God is a person.

on Wednesday, June 16, 2010
Well I was reading "The Pursuit of God" by A.W. Tozer this after when he said something that really struck me.

"We Christians are in real danger of losing God amid the wonders of His Word. We have almost forgotten that God is a Person and, as such, can be cultivated as any person can. It is inherent in personality to be able to know other personalities, but full knowledge of one personality by another cannot be achieved in one encounter (26)."

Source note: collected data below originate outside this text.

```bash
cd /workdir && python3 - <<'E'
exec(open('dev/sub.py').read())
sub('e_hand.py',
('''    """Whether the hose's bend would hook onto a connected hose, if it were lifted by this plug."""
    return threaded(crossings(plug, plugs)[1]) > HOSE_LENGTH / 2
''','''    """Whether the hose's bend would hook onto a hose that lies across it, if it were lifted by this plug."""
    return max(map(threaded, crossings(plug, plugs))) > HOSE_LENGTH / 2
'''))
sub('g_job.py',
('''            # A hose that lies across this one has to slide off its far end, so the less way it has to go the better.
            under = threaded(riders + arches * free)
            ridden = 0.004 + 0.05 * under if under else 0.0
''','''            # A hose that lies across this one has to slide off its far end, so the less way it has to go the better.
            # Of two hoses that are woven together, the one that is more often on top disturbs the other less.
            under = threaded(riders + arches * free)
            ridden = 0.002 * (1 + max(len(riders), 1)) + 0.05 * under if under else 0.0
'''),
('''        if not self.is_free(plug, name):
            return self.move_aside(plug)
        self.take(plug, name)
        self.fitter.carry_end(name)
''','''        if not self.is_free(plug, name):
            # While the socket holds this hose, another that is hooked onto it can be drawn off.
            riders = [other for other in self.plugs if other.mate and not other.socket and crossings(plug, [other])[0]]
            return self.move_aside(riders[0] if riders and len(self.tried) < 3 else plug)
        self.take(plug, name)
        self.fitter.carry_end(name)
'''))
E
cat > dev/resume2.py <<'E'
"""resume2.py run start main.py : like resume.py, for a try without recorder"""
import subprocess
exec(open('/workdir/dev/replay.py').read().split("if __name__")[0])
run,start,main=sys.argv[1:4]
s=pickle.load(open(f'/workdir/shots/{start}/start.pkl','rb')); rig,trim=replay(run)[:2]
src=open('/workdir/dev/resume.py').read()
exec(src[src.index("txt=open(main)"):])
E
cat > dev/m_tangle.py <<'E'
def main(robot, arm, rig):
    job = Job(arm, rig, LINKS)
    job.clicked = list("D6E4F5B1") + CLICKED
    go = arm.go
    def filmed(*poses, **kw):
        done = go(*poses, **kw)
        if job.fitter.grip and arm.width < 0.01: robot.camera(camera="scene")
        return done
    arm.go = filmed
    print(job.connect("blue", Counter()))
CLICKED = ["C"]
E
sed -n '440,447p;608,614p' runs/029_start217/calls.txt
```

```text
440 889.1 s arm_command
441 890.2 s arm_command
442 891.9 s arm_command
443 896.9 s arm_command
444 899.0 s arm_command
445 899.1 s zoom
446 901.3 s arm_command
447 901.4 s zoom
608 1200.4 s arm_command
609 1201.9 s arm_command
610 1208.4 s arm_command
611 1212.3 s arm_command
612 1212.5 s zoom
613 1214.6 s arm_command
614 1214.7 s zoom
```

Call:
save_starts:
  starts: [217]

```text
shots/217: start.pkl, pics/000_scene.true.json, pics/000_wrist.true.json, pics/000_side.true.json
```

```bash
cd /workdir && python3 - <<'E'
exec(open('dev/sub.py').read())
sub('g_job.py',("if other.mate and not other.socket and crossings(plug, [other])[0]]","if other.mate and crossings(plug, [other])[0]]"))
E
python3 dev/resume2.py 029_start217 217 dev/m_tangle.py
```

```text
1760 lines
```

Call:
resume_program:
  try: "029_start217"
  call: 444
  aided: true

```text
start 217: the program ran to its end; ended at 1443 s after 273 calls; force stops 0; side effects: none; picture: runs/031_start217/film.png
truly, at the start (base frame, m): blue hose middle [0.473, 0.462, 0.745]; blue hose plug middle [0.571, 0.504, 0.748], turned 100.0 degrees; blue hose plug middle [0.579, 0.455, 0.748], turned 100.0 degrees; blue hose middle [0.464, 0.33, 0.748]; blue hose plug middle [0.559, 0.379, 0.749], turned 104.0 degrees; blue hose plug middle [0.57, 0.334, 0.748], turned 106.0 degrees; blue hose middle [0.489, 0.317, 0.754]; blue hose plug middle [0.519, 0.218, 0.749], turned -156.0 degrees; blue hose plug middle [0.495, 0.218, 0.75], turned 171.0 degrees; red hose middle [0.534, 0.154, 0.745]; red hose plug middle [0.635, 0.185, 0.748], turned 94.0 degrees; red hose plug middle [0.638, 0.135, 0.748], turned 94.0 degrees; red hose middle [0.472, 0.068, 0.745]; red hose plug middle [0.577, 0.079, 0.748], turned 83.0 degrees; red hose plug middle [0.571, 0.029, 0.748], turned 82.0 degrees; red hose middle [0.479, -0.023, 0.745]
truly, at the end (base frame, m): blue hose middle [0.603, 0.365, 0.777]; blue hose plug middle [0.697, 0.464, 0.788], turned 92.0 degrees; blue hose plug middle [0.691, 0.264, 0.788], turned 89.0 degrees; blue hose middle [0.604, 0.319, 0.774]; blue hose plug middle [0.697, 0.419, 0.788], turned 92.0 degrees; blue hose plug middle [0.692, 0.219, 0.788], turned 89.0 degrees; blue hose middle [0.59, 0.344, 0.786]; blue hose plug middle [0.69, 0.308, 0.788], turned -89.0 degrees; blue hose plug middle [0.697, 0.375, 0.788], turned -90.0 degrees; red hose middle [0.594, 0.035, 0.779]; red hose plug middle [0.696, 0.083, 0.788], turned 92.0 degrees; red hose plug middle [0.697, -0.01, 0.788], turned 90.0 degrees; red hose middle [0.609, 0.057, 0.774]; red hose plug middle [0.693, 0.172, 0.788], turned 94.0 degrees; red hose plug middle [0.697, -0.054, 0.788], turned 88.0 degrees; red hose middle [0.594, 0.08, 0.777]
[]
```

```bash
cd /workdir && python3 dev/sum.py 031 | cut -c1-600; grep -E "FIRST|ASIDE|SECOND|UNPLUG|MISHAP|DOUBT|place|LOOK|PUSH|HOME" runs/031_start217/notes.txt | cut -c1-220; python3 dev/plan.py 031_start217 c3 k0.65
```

It is so interesting to think that to get to know someone better I usually will spend time with them, talk with them, listen to what they have to say. Yet when it comes to me getting to know God better, I like to adjust charts about how he loves me, and create a list about his omniscience, or create another unworthy comparison about the trinity and then realize it is still really confusing. Looking at my prayers they do not reflect the fact that I am communicating with a personality, but perhaps some calculating robot. My prayers recently have simply been reflecting some cold hard knowledge of Him, and instead of being real with my own struggles and faults I come forward with some analytic confession, with folded hands and a bended knee, yet lacking any heart of repentance. My prayers do not reflect the way I communicate in real life, as if I say someone's name ever 3rd word when I talk to a them, like when I talk to God. I look for growth and an increased love for God without prayer and without listenting to His word. Without communicating...

God is a person, a personality, personal. How could I have forgotten.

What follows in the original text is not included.